6. Comparative Evaluations of the Results

This section presents a comparative assessment of the power losses and peak junction hotspot temperature values derived from the proposed analytical analysis and experimental measurements, together with the thermal simulation outcomes from the SemiSel simulation benchmark provided by Semikron. It aims to demonstrate the accuracy and applicability of the proposed techniques for estimating power loss and junction temperature in the three-level TNPC-IGBT module.
Figure 25a displays the total power losses of the module obtained from analysis, experimental results, and simulation-based SemiSel for the employed TNPC-IGBT inverter module across various load currents. It is clear that the experimental results closely match the SemiSel benchmark across the entire spectrum of load currents, exhibiting slight variations. This indicates that the proposed experimental technique effectively validates the SemiSel simulation results for power loss estimation. Additionally, the analytical method slightly underestimates the power losses compared to the SemiSel benchmark, particularly at lower load currents. However, the discrepancy diminishes as the load current increases, with the analytical results converging toward the SemiSel values. Overall, the SemiSel simulation demonstrates significant alignment with the experimental findings, validating it as a reliable benchmark. The analytical approach, although following a similar trend, tends to underestimate power losses at lower currents but improves its accuracy at higher currents, thereby becoming reasonably consistent with the SemiSel predictions.
Moreover, Figure 25b illustrates the peak junction hotspot temperature (Tjpeak) of the module derived from analytical modeling and experimental testing, in conjunction with SemiSel simulation results, demonstrating that experimental data closely align with the SemiSel simulations, with the variation at any load condition remaining below 1 °C. This correlation confirms the reliability of both techniques in predicting the IGBT’s thermal characteristics. The analytical model consistently undervalues Tjpeak due to the approximations used in identifying the operating point and extracting parameters from the module’s datasheet. These simplifications result in minor discrepancies from actual conditions that influence the module power loss calculation and, consequently, the junction temperature value. Nonetheless, the general trend persists uniformly across all methods, validating the dependability of the analytical technique for estimation needs.
To deliver precise insights into the accuracy and precision of each method for estimating junction temperature, the graph in Figure 26 displays the percentage of mismatch for all calculations under loads ranging from 25 A to 100 A, using SemiSel as a benchmark. The experimental mismatch remains less than 1%, verifying its close correlation with the simulation. The analytical discrepancy slightly increased due to the assumptions made in determining the operating point and deriving parameters from the characteristics in the module datasheet.
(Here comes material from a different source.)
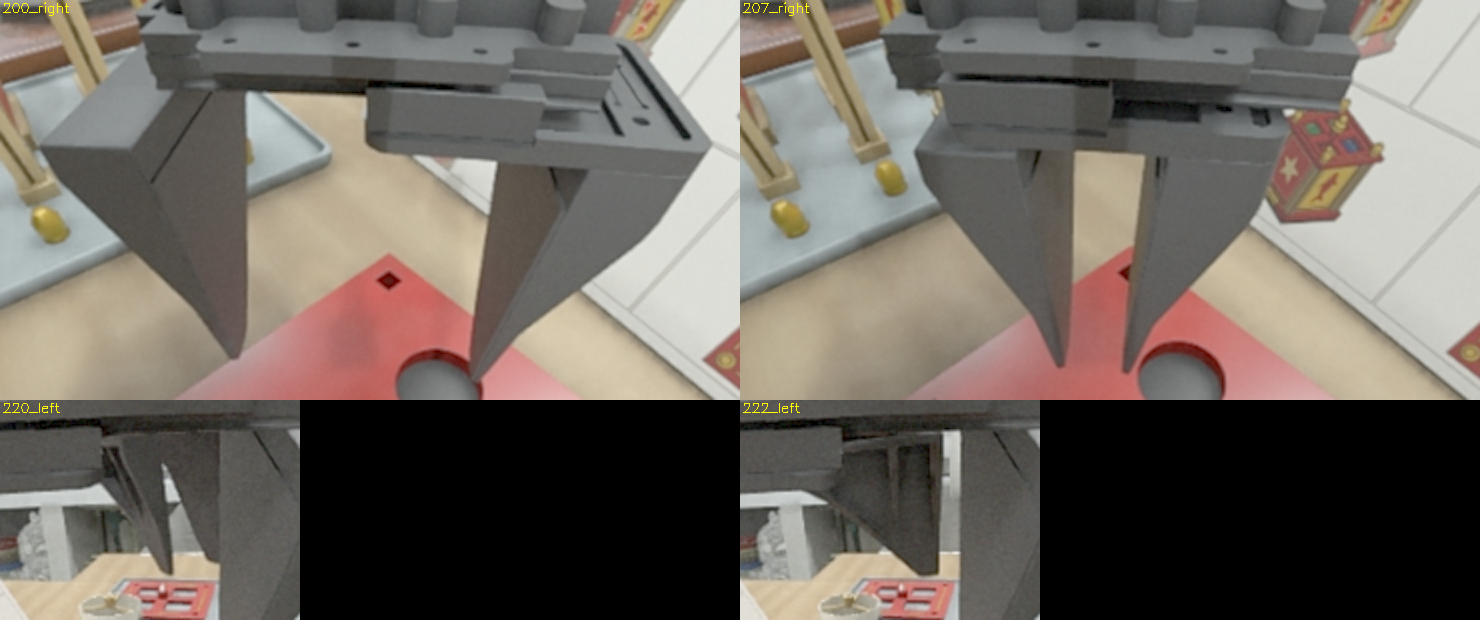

The highest analytical deviation (1.14%) was observed at 80 A. Nevertheless, both techniques maintained a steady trend, illustrating their dependability for estimation.
While the SemiSel tool provides an extremely accurate benchmark for SEMIKRON modules, it is proprietary and exclusively relevant to SEMIKRON products. In comparison, the proposed chip-level electro-thermal model, as well as the developed hybrid stress testing setup, is universal and independent of vendors, allowing it to be used with any IGBT module from different manufacturers lacking equivalent simulation tools of similar quality. The close collaboration with SemiSel confirms the proposed method’s precision and relevance to broader industrial and research uses. In summary, the findings confirm that the analytical loss modeling and the proposed hybrid testing experimental measurements serve as reliable methods for estimating junction temperatures in power semiconductor devices operating at the critical thermal limit with high accuracy.
The main contributions of this research can be outlined as follows:
  • A detailed chip-level electro-thermal model was developed for the three-level TNPC inverter that resolved each IGBT and diode chip while factoring in the actual datasheet specifications of the module and the practical electrical and thermal operating conditions of the inverter.
  • The proposed model accurately predicts local thermal hotspots and stress inconsistencies by integrating device-specific switching energy extraction, actual switching gate signals, and an RC Foster thermal network.
  • A comprehensive hybrid stress experimental setup was established to directly assess total module power losses and confirm the computed peak junction hotspot temperature through a fiber-optic temperature sensor in realistic operating conditions.
  • Using the accurate SemiSel simulation tool for SEMIKRON modules, the model’s accuracy was verified, demonstrating outstanding correspondence and confirming the recommended approach for a reliable thermal performance assessment of multilevel IGBT modules.
  • The developed model and experimental testing configurations are general and suitable for various IGBT modules and do not require specialized thermal simulation assistance, unlike proprietary vendor-specific software.
Overall, this study provides a valuable, flexible method for improving lifetime estimation, reliability evaluation, and thermal design of advanced multilayer inverter systems functioning in extreme heat conditions.

7. Conclusions

This study presents a detailed electro-thermal modeling and validation framework for accurately predicting the peak junction hotspot temperature in TNPC-IGBT modules utilized in three-level balanced inverters working under extreme thermal conditions. A comprehensive loss model, utilizing real datasheet parameters and circuit specifications, was developed to calculate the power dissipation in separate semiconductor chips. Combined with comprehensive transient RC Foster thermal network modeling, this method facilitated accurate forecasting of chip-level junction temperatures and detection of the module’s thermal hotspot within the module.
To validate the developed modeling, a hybrid stress experimental configuration was established, facilitating direct measurement of power losses and junction temperatures under managed thermal and electrical stress. The incorporation of a DC-link balancing control circuit along with an induction heating system guaranteed an even stress distribution and improved measurement reliability.
Validation against the SemiSel thermal simulation benchmark showed a comparative analysis with excellent accuracy, recording peak junction hotspot temperature variations of less than 1.15% for the analytical model and below 1% for the experimental approach. This validated that the proposed electro-thermal model, backed by hybrid experimental verification, offers a dependable and precise method for assessing the thermal performance of IGBT modules under realistic extreme-temperature operating scenarios. The proposed estimation techniques are appropriate for improving the design, reliability evaluation, and thermal control of power semiconductor devices in high-performance multilevel inverter systems.

Author Contributions

Conceptualization: A.H.O. and J.B.; methodology: A.H.O. and J.B.; software: A.H.O. and P.N.H.; validation: A.H.O. and C.K.; formal analysis: D.-W.K.; writing—original draft preparation: A.H.O.; writing—review and editing: J.B.; supervision: J.B. All authors have read and agreed to the published version of the manuscript.

Funding

This research received no external funding.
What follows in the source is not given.